Ephemeral Computing and Bioinspired Optimization - Challenges and Opportunities

Carlos Cotta, Antonio J. Fernández-Leiva, Francisco Fernández de Vega, Francisco Chávez, Juan J. Merelo, Pedro A. Castillo, David Camacho, Gema Bello-Orgaz


Computational devices with significant computing power are pervasive yet often under-exploited since they are frequently idle or performing non-demanding tasks. Exploiting this power can be a cost-effective solution for solving complex computational tasks. Device-wise, this computational power can some times comprise a stable, long-lasting availability windows but it will more frequently take the form of brief, ephemeral bursts, mainly in the presence of devices “lent” voluntarily by their users. A highly dynamic and volatile computational landscape emerges from the collective contribution of numerous such devices. Algorithms consciously running on these environments require specific properties in terms of flexibility, plasticity and robustness. Bioinspired algorithms are particularly well suited to this endeavor, thanks to their intrinsic features: decentralized functioning, intrinsic parallelism, resilience, and adaptiveness. The latter is essential to exert advanced self-control on the functioning and/or structure of the algorithm.

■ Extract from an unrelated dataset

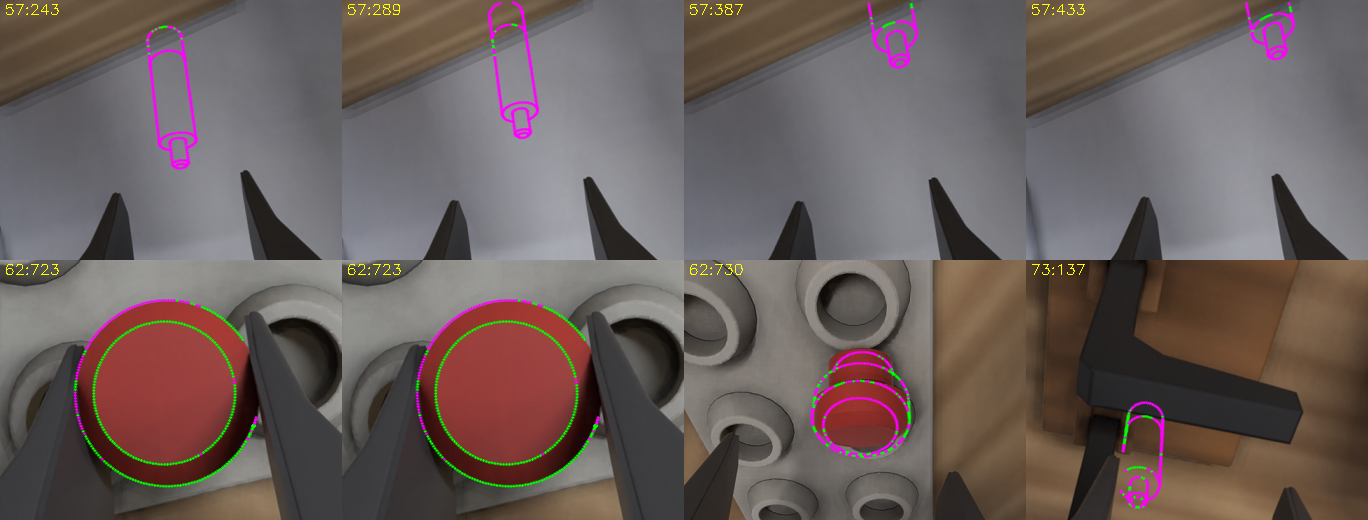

Much has been done in providing self-adaptation capabilities to these techniques, yet the science of self-? bionspired algorithms is still nascent, in particular regarding to higher-level self-adaptation, and self-management in the context of large scale optimization problems and distributed ephemeral computing technologies. Deploying bioinspired techniques on this scenario will also pave the way for the application of other techniques on this computational domain.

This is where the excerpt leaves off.